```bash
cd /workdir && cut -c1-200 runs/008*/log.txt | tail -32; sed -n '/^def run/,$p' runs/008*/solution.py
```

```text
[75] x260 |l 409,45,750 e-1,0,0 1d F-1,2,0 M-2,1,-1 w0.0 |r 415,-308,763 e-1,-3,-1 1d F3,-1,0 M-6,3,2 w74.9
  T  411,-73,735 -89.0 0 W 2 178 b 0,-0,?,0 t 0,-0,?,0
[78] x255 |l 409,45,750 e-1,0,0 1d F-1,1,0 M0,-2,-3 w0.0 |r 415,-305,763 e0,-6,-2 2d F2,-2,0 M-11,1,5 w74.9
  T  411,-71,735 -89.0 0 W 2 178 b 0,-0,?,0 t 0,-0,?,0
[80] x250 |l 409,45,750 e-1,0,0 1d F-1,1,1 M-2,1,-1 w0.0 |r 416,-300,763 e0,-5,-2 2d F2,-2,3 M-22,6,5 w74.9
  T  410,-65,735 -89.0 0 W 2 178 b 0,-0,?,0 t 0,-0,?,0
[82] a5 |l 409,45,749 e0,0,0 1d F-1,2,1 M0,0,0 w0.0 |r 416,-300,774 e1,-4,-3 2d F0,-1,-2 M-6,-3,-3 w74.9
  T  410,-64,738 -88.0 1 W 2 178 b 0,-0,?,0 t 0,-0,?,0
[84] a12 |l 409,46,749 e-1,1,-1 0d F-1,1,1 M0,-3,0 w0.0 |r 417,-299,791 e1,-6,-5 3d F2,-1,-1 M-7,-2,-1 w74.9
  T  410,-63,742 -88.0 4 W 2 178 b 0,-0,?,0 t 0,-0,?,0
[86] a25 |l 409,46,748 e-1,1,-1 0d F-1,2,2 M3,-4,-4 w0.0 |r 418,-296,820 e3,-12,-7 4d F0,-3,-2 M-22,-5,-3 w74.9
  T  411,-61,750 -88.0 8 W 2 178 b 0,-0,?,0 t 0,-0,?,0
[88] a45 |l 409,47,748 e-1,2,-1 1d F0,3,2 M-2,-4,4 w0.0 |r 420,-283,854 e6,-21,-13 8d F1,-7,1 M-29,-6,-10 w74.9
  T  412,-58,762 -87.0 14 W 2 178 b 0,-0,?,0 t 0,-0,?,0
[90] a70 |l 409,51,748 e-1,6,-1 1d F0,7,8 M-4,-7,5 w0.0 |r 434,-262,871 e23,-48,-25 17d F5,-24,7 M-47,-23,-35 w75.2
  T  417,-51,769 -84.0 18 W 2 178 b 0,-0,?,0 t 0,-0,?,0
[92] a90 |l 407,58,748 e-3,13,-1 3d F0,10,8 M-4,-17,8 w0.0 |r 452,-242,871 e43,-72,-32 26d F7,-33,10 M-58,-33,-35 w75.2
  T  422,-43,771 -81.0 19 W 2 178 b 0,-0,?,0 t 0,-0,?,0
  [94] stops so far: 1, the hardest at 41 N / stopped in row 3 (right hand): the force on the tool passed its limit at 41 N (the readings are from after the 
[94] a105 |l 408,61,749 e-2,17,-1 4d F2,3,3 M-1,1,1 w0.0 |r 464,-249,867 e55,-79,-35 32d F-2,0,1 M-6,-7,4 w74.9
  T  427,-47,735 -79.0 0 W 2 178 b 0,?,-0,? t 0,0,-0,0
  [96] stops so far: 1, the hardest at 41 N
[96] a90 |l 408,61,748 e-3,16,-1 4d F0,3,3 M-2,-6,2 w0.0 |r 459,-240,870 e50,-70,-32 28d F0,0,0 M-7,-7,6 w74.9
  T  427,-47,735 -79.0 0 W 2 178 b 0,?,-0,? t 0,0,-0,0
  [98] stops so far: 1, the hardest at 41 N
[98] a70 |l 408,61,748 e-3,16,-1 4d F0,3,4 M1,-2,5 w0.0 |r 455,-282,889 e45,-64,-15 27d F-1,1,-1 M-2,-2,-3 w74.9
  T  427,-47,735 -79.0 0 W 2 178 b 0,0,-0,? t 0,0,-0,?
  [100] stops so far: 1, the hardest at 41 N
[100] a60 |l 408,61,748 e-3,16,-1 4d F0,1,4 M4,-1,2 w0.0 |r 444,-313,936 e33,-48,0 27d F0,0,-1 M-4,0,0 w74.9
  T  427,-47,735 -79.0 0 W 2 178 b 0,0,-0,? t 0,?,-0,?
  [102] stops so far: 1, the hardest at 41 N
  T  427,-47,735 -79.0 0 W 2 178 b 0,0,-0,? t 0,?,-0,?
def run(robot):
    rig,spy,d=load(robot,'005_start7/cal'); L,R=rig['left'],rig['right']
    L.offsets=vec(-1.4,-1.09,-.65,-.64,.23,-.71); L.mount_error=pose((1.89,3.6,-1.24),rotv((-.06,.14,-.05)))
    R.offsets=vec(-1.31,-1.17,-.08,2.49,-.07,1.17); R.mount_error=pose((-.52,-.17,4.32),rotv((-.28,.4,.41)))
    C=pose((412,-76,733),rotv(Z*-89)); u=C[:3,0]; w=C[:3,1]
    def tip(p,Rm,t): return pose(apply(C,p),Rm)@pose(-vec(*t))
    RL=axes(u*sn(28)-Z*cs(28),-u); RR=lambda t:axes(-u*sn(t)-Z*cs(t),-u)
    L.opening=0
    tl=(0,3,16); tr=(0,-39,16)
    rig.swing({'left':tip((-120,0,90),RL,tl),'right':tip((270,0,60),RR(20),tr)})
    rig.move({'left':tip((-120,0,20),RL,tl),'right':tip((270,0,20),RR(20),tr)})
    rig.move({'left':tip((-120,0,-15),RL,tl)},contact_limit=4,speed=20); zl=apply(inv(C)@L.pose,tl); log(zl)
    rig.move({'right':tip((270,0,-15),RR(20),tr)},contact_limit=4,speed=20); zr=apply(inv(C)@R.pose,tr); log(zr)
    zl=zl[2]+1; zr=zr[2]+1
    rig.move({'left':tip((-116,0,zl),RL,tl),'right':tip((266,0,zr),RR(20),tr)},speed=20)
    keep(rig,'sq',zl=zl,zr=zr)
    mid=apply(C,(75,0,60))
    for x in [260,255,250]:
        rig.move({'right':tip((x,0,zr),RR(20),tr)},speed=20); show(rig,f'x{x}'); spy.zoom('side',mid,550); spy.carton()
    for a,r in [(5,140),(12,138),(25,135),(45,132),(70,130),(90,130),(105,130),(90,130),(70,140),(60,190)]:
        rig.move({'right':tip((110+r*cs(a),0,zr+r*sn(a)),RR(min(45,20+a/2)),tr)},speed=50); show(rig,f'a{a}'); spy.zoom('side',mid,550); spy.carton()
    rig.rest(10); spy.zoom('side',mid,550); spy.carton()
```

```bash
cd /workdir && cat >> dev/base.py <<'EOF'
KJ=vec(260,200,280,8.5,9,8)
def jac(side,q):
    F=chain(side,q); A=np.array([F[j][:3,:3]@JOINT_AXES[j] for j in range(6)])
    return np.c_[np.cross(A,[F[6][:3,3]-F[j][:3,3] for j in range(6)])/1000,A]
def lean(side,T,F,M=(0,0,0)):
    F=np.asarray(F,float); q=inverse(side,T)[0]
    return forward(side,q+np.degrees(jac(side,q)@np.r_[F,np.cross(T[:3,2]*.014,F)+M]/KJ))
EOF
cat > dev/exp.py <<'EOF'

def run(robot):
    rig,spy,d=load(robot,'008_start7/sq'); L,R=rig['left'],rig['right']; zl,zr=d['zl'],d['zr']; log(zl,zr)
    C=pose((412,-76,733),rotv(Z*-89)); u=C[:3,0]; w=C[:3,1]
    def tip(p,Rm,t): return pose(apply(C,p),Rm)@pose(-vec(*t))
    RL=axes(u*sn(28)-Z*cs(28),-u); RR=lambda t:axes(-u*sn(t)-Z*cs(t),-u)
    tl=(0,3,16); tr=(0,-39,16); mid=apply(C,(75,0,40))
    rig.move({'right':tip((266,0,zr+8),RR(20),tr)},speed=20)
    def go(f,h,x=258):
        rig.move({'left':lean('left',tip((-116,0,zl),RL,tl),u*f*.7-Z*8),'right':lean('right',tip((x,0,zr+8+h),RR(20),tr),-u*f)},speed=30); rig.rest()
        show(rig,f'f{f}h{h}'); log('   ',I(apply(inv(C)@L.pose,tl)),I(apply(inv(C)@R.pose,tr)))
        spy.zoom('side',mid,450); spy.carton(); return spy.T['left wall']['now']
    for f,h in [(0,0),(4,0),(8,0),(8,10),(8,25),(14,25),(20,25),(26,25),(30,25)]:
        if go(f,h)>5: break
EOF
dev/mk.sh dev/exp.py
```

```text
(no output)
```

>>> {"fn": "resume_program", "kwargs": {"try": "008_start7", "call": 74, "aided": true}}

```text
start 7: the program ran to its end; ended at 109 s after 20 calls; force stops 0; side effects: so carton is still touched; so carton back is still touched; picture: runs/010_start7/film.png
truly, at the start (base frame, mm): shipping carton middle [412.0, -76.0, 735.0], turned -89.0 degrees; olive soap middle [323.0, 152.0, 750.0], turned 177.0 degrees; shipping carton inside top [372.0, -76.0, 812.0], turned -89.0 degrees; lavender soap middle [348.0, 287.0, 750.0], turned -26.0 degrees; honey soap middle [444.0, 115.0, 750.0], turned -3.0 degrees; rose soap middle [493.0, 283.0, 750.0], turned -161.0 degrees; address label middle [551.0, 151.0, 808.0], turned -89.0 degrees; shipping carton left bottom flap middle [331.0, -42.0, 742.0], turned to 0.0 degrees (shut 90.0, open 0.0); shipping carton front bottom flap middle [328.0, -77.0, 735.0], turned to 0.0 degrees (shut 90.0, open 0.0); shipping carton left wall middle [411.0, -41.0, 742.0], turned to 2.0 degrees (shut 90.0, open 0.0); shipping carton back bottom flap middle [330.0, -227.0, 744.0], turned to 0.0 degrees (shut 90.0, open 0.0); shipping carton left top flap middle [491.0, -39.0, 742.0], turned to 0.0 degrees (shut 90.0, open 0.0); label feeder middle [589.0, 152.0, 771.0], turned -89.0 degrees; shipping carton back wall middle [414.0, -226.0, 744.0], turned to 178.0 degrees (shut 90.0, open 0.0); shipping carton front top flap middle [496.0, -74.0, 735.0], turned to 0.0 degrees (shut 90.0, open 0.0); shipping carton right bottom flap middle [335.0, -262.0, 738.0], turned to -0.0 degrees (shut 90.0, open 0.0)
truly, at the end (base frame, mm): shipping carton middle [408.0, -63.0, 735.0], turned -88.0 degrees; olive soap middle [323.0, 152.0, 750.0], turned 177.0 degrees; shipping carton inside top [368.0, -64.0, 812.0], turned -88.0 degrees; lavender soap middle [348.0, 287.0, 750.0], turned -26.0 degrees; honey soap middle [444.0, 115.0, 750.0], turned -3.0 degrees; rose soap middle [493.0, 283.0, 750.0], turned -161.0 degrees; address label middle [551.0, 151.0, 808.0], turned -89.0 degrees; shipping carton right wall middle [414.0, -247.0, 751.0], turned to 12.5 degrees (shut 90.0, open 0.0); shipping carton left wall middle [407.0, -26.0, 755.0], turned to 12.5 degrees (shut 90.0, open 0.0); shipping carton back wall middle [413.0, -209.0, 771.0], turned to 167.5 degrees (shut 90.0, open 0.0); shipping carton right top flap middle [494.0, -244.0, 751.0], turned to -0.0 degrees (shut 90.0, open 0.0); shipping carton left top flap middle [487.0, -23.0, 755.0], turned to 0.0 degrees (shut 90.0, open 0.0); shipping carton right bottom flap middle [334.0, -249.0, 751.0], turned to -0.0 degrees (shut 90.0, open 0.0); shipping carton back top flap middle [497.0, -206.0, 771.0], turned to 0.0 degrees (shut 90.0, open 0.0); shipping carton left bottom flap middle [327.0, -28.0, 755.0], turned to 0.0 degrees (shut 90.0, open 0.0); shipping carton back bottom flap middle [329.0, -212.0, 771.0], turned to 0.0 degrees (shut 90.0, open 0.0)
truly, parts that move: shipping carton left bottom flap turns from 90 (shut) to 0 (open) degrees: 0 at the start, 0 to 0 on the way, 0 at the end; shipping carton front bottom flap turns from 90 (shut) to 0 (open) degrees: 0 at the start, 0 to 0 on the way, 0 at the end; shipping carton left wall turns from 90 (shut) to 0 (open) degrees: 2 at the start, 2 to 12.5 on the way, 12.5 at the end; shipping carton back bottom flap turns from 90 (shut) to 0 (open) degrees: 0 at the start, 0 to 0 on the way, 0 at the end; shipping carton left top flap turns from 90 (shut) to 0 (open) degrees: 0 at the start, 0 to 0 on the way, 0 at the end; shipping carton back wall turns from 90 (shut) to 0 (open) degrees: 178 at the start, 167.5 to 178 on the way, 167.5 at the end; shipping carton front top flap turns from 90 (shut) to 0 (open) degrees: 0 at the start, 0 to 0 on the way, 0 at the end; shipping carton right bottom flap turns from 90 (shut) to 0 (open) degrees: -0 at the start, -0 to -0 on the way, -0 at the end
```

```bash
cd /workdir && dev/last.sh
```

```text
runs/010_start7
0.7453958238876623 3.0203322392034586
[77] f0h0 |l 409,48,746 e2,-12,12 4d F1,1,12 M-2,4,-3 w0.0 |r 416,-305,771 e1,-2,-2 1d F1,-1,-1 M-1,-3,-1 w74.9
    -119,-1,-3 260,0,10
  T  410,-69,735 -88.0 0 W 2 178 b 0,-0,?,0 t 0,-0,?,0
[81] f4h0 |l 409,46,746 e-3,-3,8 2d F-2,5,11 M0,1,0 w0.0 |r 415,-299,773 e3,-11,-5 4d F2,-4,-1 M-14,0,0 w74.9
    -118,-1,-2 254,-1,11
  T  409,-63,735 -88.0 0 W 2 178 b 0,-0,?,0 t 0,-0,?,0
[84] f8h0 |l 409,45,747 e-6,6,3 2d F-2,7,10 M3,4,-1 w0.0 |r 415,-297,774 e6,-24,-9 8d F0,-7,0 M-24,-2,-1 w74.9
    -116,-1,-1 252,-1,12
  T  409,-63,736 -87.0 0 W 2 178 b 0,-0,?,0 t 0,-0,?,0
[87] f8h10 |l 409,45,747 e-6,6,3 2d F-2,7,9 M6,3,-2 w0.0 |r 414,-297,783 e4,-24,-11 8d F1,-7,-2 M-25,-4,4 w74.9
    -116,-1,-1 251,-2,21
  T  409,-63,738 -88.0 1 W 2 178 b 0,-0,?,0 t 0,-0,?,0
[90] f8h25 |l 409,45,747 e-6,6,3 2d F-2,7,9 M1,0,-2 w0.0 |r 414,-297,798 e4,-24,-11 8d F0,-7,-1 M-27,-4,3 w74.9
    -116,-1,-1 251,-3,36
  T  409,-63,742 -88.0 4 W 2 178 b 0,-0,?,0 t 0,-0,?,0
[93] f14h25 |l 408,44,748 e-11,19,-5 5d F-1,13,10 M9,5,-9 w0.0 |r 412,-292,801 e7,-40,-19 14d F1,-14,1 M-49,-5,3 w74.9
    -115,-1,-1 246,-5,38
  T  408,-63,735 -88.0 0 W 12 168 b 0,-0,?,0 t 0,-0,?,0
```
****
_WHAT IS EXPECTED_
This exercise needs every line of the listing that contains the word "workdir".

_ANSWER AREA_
cd /workdir && cut -c1-200 runs/008*/log.txt | tail -32; sed -n '/^def run/,$p' runs/008*/solution.py
cd /workdir && cat >> dev/base.py <<'EOF'
cd /workdir && dev/last.sh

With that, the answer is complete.